Garzón recorre ao Tribunal Europeu dos Direitos Humanos

MADRI, 25 Mar 2011 (AFP) -O juiz espanhol Baltasar Garzón, processado por tentar investigar crimes do franquismo apesar de uma lei de anistia, entrou com uma ação no Tribunal Europeu dos Direitos Humanos (TEDH), por considerar que seus direitos foram violados.

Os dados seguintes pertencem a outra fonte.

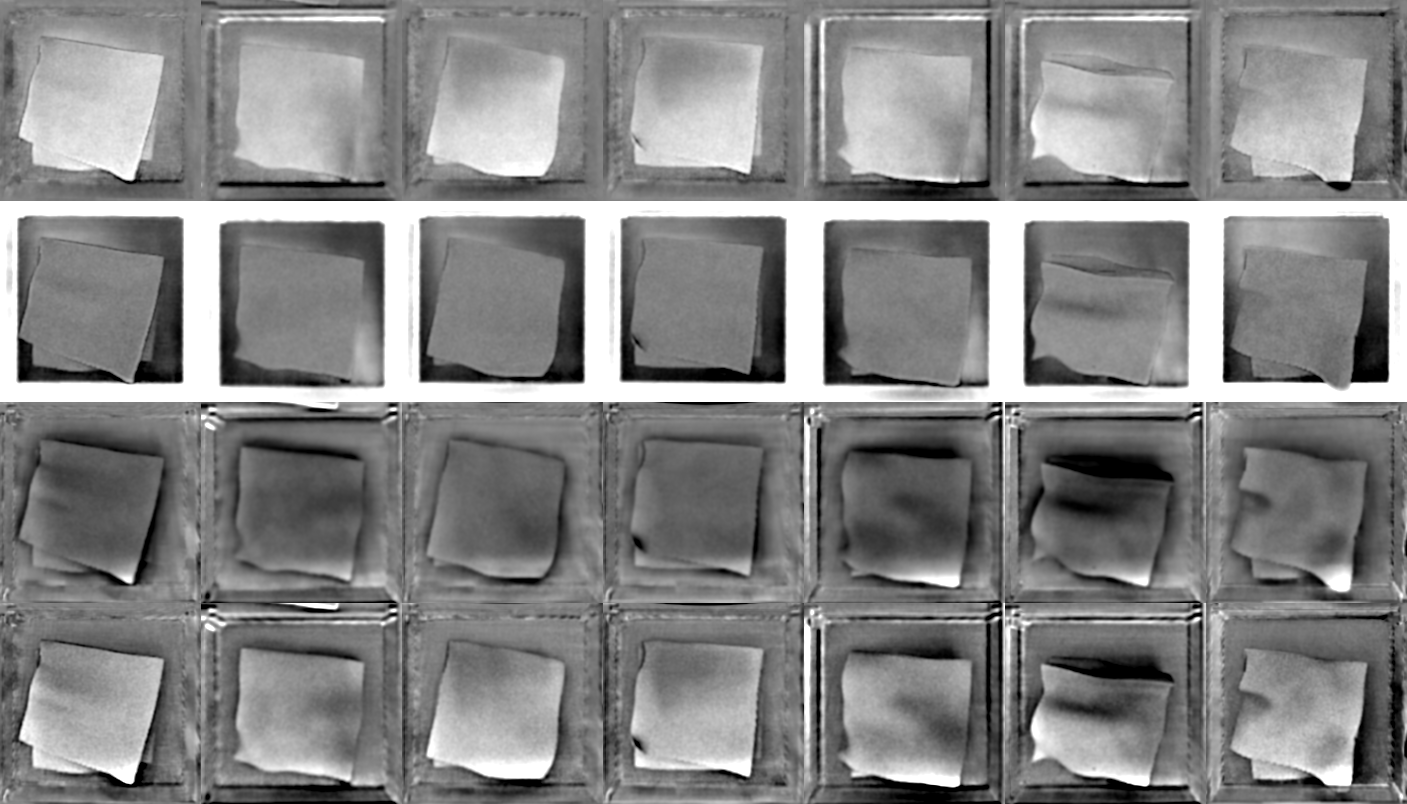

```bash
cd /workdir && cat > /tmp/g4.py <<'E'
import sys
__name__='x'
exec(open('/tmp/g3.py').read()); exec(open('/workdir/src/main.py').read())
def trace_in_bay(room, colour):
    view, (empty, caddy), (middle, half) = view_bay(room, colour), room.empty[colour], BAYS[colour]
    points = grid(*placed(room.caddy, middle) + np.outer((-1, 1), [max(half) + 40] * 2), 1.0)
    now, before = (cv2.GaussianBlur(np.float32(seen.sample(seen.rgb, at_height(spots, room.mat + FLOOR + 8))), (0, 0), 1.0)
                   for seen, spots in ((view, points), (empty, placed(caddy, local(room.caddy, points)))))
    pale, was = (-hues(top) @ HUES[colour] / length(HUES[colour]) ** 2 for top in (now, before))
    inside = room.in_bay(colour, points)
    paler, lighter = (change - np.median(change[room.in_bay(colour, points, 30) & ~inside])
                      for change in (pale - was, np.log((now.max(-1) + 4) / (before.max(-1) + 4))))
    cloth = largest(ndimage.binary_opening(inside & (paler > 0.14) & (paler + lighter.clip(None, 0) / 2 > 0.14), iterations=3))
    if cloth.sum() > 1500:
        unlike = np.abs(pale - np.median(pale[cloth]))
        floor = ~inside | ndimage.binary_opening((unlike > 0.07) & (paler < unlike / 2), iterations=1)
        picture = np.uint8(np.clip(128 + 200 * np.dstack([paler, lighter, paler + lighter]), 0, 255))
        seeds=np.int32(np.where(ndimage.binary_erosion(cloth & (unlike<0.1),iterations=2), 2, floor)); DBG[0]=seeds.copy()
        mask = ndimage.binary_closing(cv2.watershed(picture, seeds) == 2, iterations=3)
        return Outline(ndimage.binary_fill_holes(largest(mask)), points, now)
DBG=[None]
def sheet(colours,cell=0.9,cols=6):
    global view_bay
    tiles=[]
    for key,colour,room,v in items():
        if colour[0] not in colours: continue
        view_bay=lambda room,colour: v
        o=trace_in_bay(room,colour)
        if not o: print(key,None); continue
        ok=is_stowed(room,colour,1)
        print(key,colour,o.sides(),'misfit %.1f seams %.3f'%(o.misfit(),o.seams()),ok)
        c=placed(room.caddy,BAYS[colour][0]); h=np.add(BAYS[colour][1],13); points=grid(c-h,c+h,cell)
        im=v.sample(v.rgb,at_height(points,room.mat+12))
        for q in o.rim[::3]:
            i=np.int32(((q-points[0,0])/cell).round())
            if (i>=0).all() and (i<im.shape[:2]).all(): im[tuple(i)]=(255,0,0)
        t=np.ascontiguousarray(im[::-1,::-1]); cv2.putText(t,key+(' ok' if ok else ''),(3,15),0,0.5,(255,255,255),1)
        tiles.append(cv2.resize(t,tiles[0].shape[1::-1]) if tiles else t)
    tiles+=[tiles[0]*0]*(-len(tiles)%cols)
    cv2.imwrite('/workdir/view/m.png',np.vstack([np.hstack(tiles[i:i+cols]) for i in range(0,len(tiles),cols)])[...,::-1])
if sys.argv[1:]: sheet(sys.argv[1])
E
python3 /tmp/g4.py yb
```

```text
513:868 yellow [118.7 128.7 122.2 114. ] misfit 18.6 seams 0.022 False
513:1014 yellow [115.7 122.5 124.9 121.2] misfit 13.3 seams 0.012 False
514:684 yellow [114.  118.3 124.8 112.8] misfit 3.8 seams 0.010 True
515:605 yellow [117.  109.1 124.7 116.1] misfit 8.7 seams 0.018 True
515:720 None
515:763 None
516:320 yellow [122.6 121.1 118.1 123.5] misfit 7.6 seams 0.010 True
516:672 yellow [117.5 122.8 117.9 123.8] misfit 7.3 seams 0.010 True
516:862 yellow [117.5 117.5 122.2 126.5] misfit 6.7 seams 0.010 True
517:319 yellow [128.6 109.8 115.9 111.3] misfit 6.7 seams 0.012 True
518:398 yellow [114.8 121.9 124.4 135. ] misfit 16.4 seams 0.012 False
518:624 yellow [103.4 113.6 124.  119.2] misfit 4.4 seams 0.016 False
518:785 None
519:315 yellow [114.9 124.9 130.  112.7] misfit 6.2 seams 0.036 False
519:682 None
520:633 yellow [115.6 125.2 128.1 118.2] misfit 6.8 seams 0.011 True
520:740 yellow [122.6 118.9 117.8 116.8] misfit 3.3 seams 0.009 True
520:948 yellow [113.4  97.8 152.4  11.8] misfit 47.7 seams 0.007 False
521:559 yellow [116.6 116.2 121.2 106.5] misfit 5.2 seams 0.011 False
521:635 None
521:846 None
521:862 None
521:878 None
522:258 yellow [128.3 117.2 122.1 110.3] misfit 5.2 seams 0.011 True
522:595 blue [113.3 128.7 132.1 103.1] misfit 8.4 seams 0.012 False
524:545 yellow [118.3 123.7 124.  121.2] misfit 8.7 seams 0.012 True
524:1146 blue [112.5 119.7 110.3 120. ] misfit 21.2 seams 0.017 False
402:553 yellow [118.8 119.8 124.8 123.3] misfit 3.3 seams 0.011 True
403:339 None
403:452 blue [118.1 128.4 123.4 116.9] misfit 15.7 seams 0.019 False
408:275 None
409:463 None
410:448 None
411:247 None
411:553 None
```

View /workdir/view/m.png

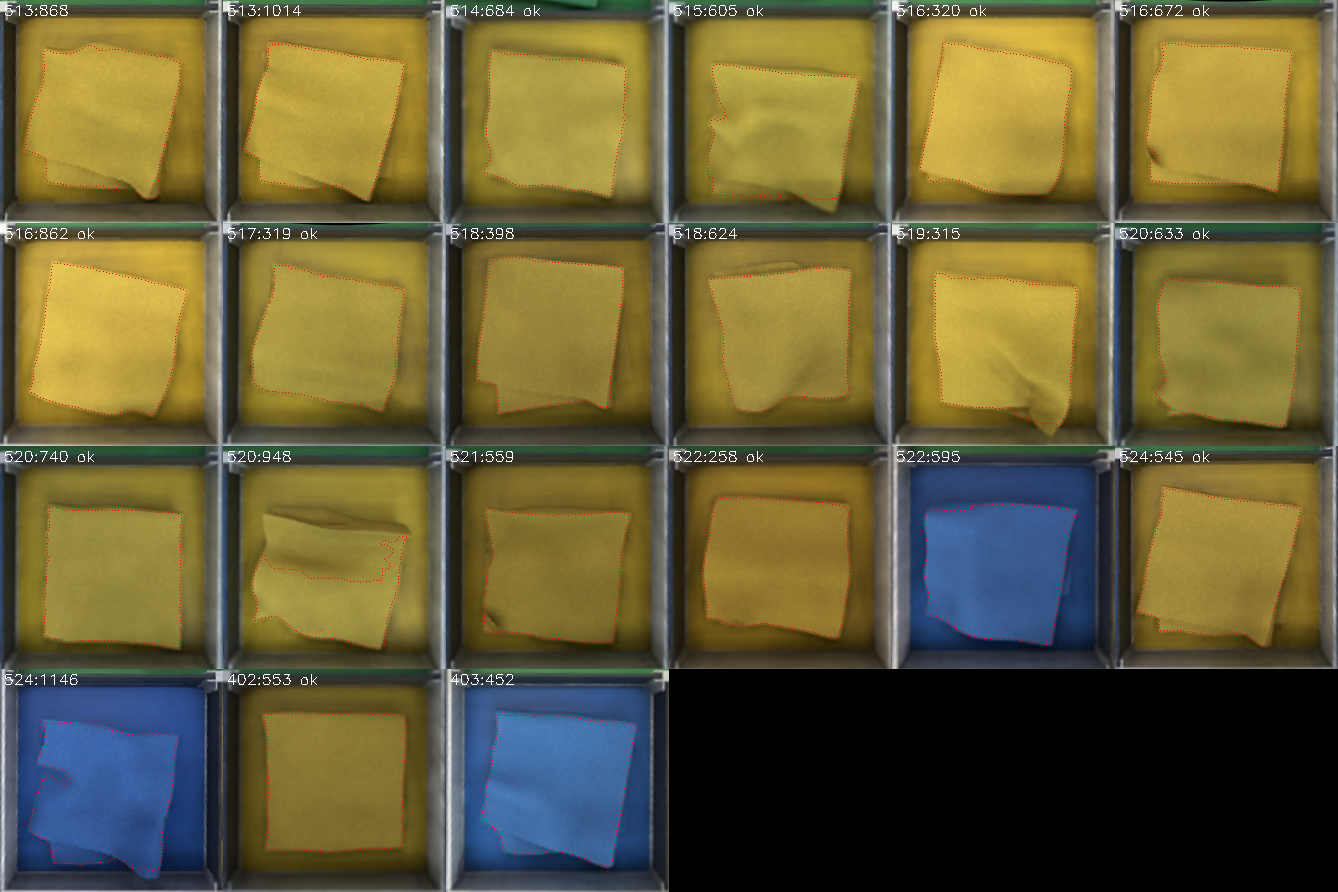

Garzón apresentou a demanda contra a Espanha na quinta-feira. Ele alega que os processos contra ele "atacam ou prejudicam a independência dos juízes, a liberdade de interpretação da lei e, portanto, o estado de direito ao deixar indefesas as vítimas", afirma um com comunicado do Interights, escritório de advogados e ONG com sede em Londres, que representa o juiz.

O Tribunal Europeu dos Direitos Humanos, que tem sede em Estrasburgo, ainda decidirá se aceita a demanda.

O magistrado deve ser julgado pelo Tribunal Supremo da Espanha por "prevaricação", depois de ter tentado investigar os casos de desaparecidos da Guerra civil (1936-39) e do franquismo (1939-75), apesar da existência de uma lei de anistia, aprovada após a morte do ditador Francisco Franco (1975).

Conhecido pelas ações contra o grupo armado basco ETA e contra as ditaduras da América Latina, Garzón, 55 anos, pode ser condenado a uma pena de 20 anos sem poder exercer a profissão.

Suspenso das funções na Audiência Nacional desde maio do ano passado, Garzón foi autorizado a trabalhar temporariamente no Tribunal Penal Internacional (TPI) de Haia como assessor.